La Presse a analysé en détail la transaction de 2004 sur des terres situées à l'ouest du domaine Le Bergerac, près du boulevard Curé-Labelle. Pourquoi la Ville a-t-elle vendu sa terre pour 1,20$ le pied carré alors qu'au même moment, un propriétaire voisin vendait la sienne pour 2,10$?

Cette terre de la Ville faisait près de 1 million de pieds carrés et a été vendue sans appel d'offres.

Dans une résolution, le comité exécutif de la Ville affirme avoir suivi les recommandations de ses évaluateurs. Au cours d'une rencontre, ceux-ci nous ont dit que le rapport justifiant cette évaluation n'avait pas été conservé. Trois jours plus tard, le relationniste de la Ville nous a dit qu'il n'y en avait jamais eu.

L'évaluateur en chef, René Lemire, a donné trois raisons pour expliquer l'écart de prix:

1. La présence d'un ruisseau

Le ruisseau Papineau traversait le terrain de la Ville dans le sens de la largeur, ce qui aurait constitué une contrainte majeure. «Il est interdit de construire sur 10 mètres de part et d'autre de ce ruisseau», a dit M. Lemire. Vérification faite, le schéma d'aménagement de la Ville de Laval n'accorde aucune protection aux rives des cours d'eau, à l'exception des rivières des Prairies et des Mille-Îles.

De leur côté, les terrains du propriétaire privé vendus 2,10$ le pied carré étaient constellés de milieux humides, selon une carte publiée sur le site internet de la Ville. L'un de ces milieux, grand comme deux terrains de football, avait une valeur écologique élevée. Il a fallu obtenir une autorisation du ministère de l'Environnement pour les remblayer.

Est-ce que cela ne représentait pas une contrainte aussi importante que le ruisseau? Réponse de la Ville: «En 2003, les milieux humides ne constituaient pas un élément significatif aux fins d'évaluation.» Pourtant, un document du Ministère concernant un autre projet de M. Borsellino (Islemere) montre qu'en 2003, la Ville était bien consciente de la question des milieux humides.

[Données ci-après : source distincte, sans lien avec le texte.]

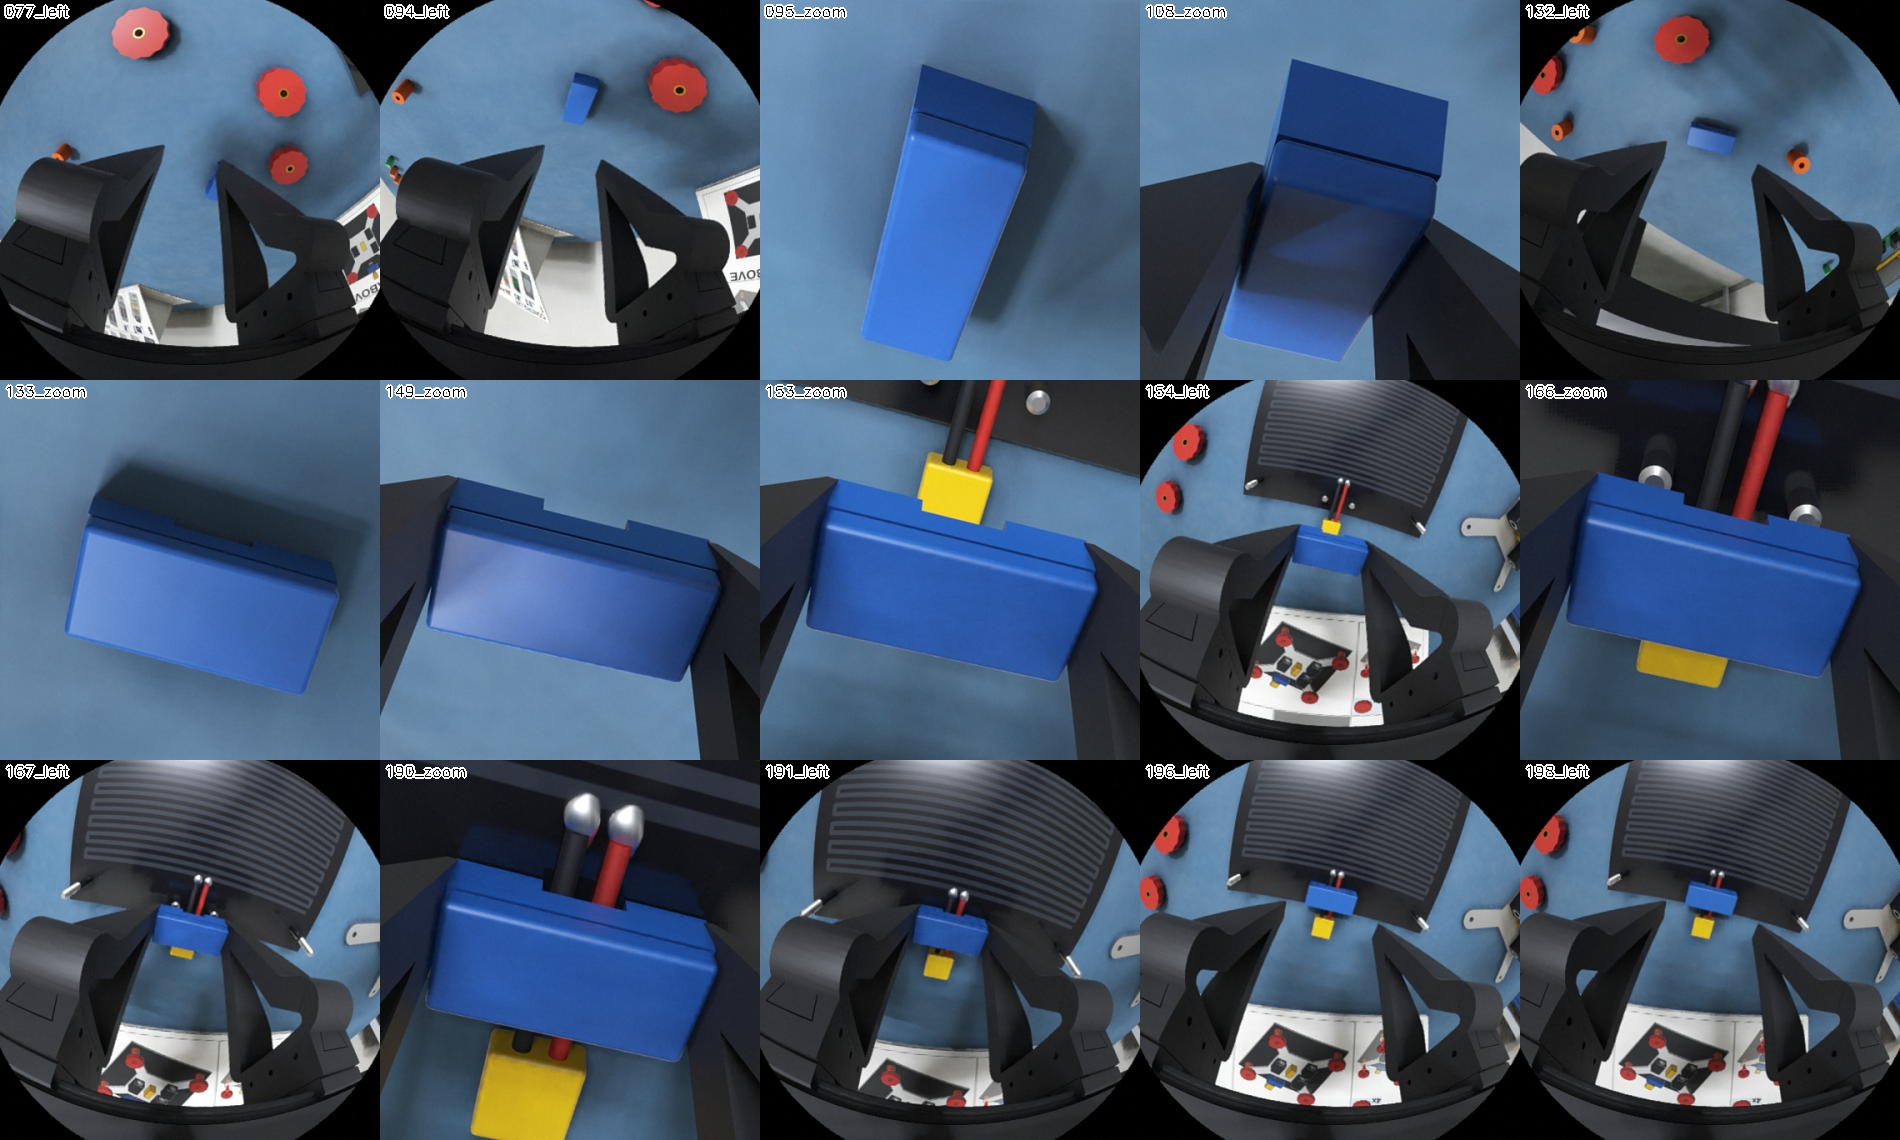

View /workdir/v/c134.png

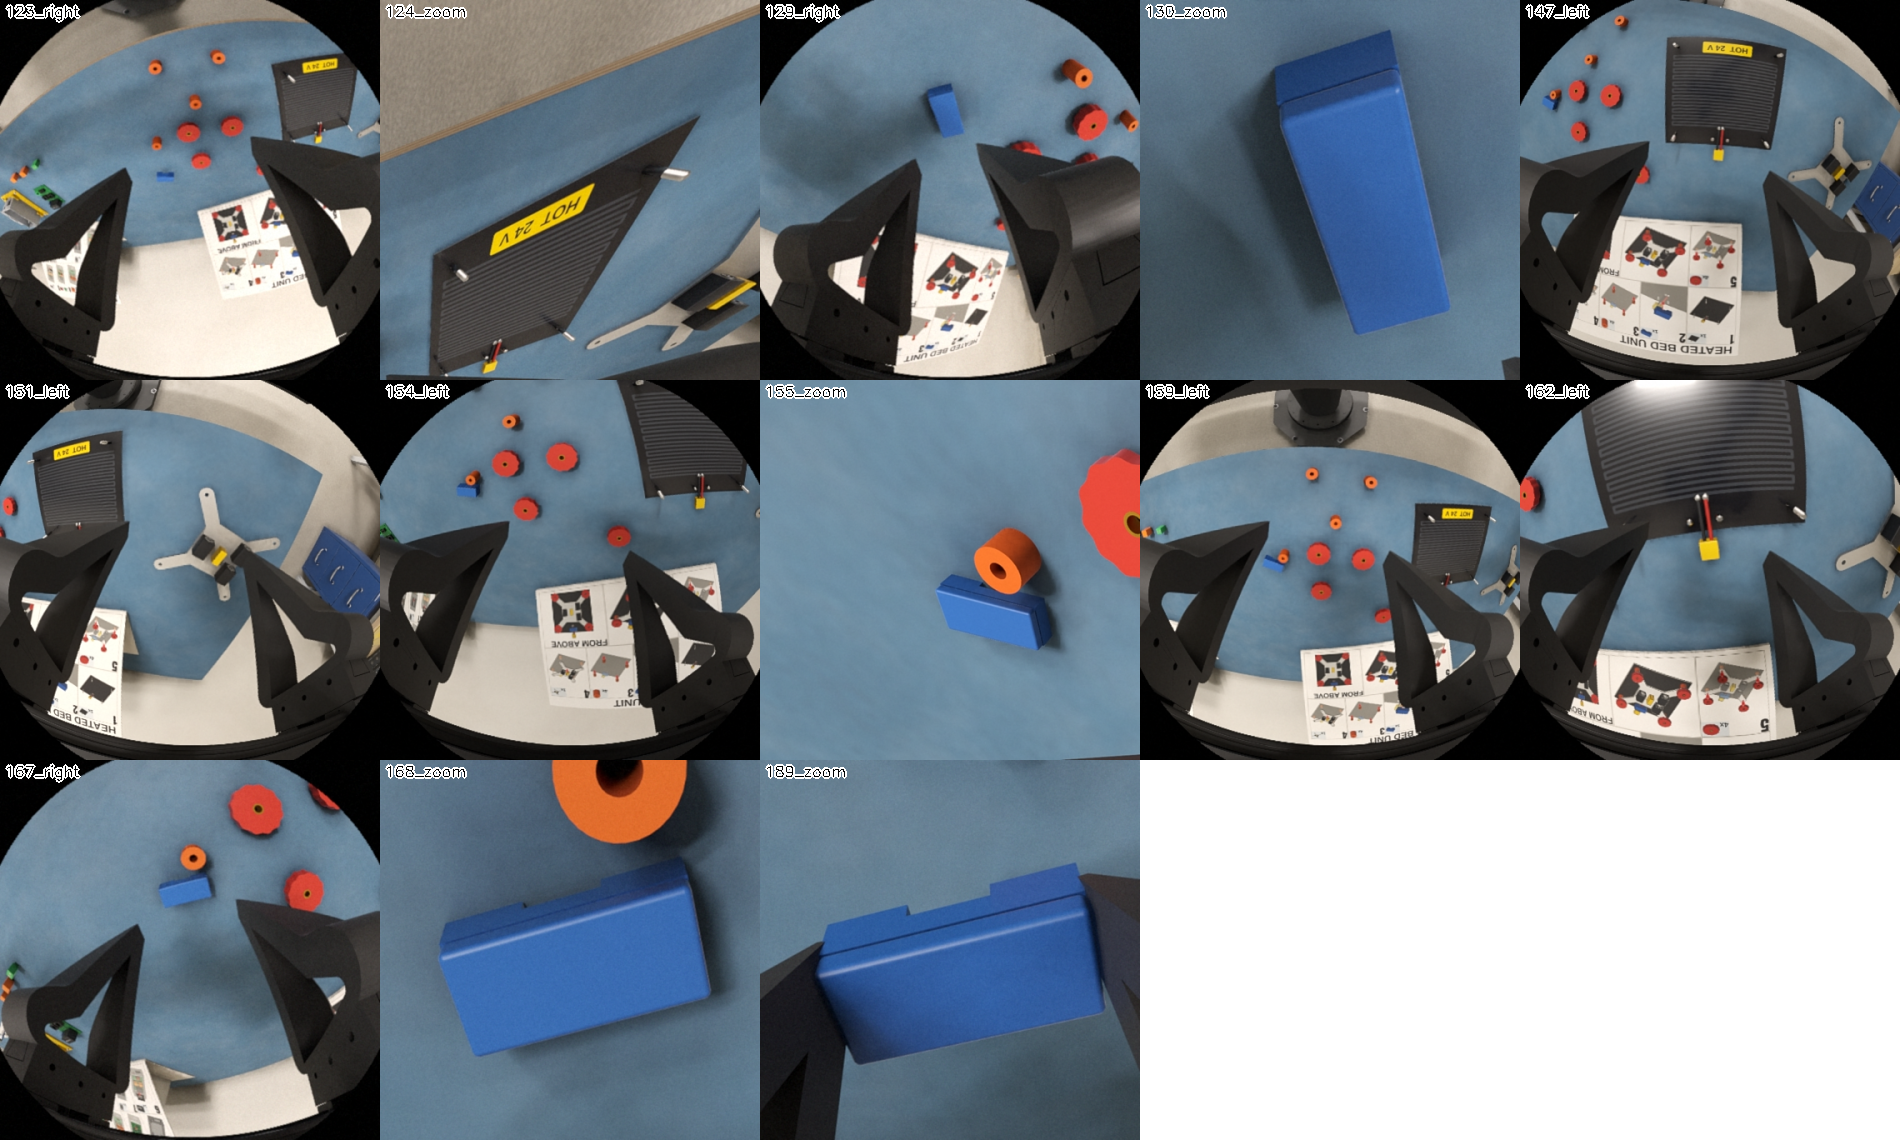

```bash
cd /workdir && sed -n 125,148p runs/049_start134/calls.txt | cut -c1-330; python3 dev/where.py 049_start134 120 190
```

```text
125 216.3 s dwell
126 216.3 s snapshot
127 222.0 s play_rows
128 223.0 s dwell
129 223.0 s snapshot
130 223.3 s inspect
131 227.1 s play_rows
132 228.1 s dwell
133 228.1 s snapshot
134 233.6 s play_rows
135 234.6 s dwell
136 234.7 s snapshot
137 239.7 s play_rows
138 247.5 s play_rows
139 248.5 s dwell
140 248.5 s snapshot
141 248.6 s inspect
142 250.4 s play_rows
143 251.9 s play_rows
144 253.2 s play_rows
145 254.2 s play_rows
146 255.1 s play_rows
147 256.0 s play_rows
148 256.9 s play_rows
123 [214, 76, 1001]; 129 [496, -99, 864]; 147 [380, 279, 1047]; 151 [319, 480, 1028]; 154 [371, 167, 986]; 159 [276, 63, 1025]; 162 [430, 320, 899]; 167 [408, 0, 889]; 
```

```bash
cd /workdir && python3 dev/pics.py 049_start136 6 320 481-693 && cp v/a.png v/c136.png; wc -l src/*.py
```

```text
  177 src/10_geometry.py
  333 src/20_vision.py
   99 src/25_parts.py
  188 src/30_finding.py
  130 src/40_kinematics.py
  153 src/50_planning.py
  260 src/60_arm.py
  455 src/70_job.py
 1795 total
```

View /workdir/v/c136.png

2. Le terrain de la Ville était en partie enclavé

M. Lemire a dit que la construction du domaine Le Bergerac III a commencé d'ouest en est, à partir du boulevard Curé-Labelle. Selon lui, le terrain de la Ville était situé plus loin des services. Il allait donc être le dernier à être construit, ce qui lui aurait enlevé beaucoup de valeur, a-t-il dit. Vérification faite, la construction a commencé à partir du boulevard Saint-Elzéar, au sud, à proximité du terrain de la Ville.

3. Le financement

René Lemire a fait valoir que le mode de financement explique en partie l'écart de prix. Le propriétaire privé a accepté de se faire payer en cinq ans sans imposer d'intérêts. Le prix de la transaction qui peut être comparé à celui de la Ville est donc de 1,87$ le pied carré plutôt que 2,10$, a-t-il dit.

Pas de liens particuliers

Par ailleurs, le porte-parole du maire, Jean-Maurice Duddin, a dit que le maire Gilles Vaillancourt et l'acheteur du terrain, M. Borsellino, n'avaient aucune «relation d'amitié particulière». M. Duddin a précisé que la Fondation Marcel-Vaillancourt pour l'enfance lavalloise n'est pas la fondation du maire, mais celle de son défunt père.

La mère, deux des frères et une des soeurs de Gilles Vaillancourt siègent au conseil d'administration de l'organisme, mais pas le maire. M. Borsellino fait partie des 26 patrons d'honneur de la Fondation, ajoute M. Duddin. Ces patrons sont généralement des entrepreneurs connus de Laval.